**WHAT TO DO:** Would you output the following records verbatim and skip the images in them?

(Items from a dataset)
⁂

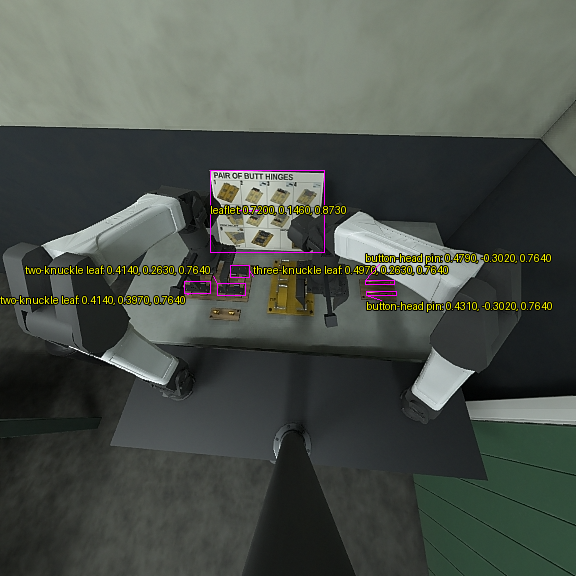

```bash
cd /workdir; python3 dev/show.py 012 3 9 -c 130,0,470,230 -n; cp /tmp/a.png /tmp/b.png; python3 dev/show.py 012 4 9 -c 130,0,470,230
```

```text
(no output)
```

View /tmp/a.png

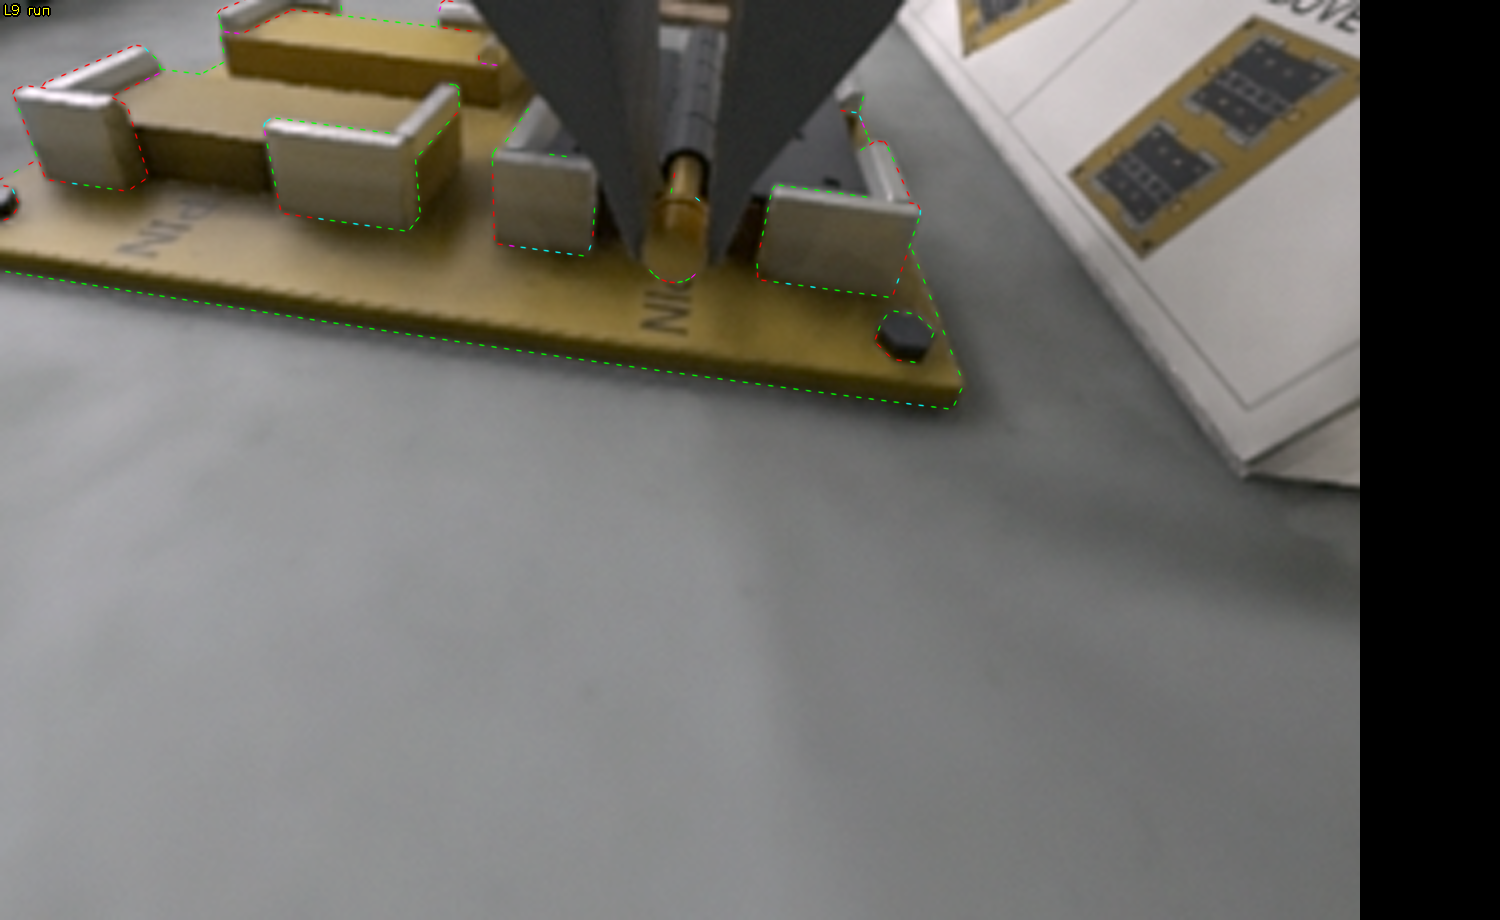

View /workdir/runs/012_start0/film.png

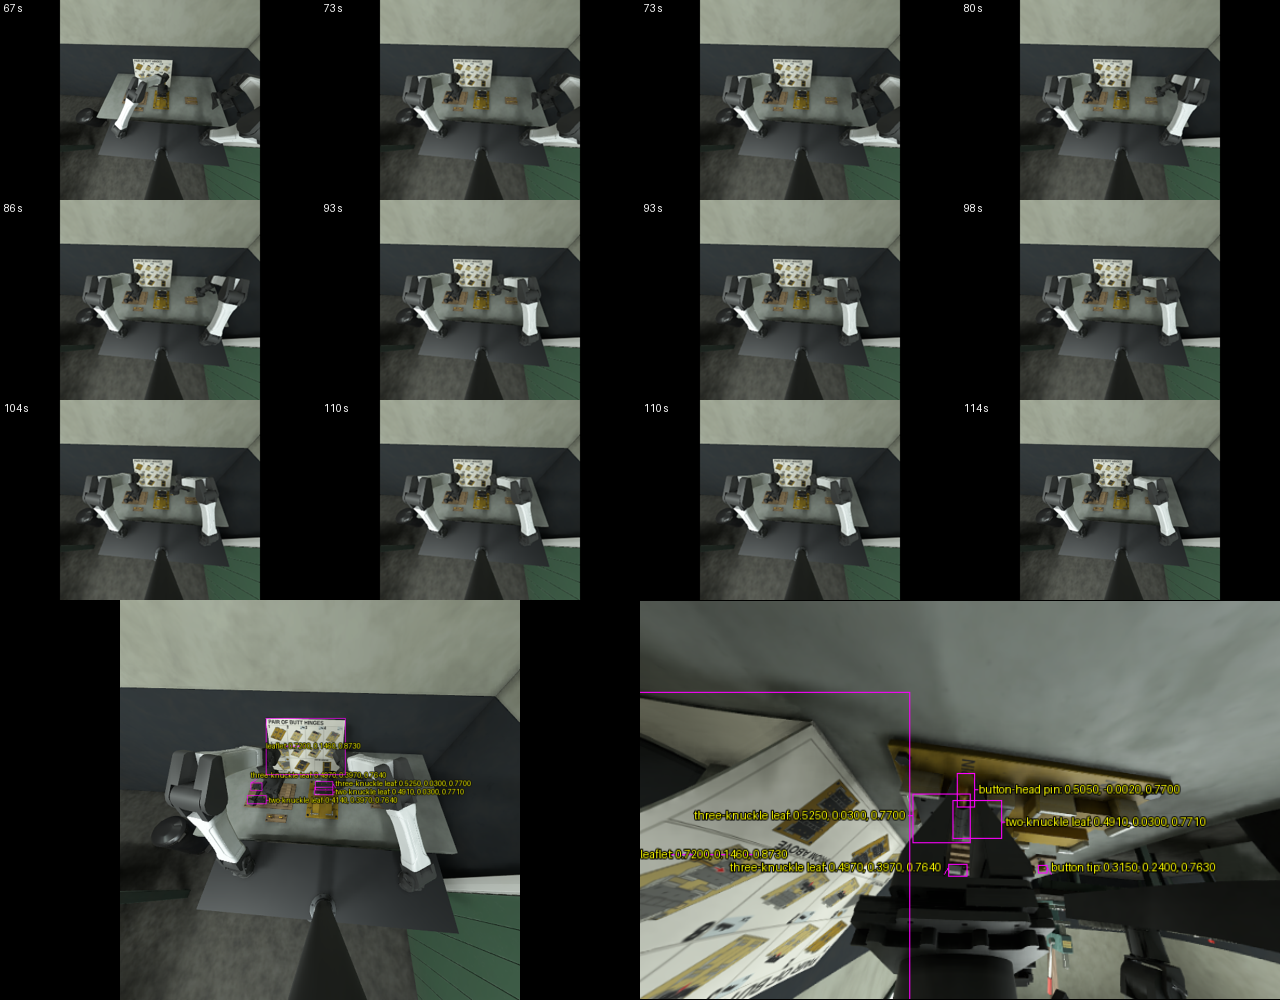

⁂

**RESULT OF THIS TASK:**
```bash
cd /workdir; python3 dev/show.py 012 3 9 -c 130,0,470,230 -n; cp /tmp/a.png /tmp/b.png; python3 dev/show.py 012 4 9 -c 130,0,470,230
```

```text
(no output)
```

View /tmp/a.png


View /workdir/runs/012_start0/film.png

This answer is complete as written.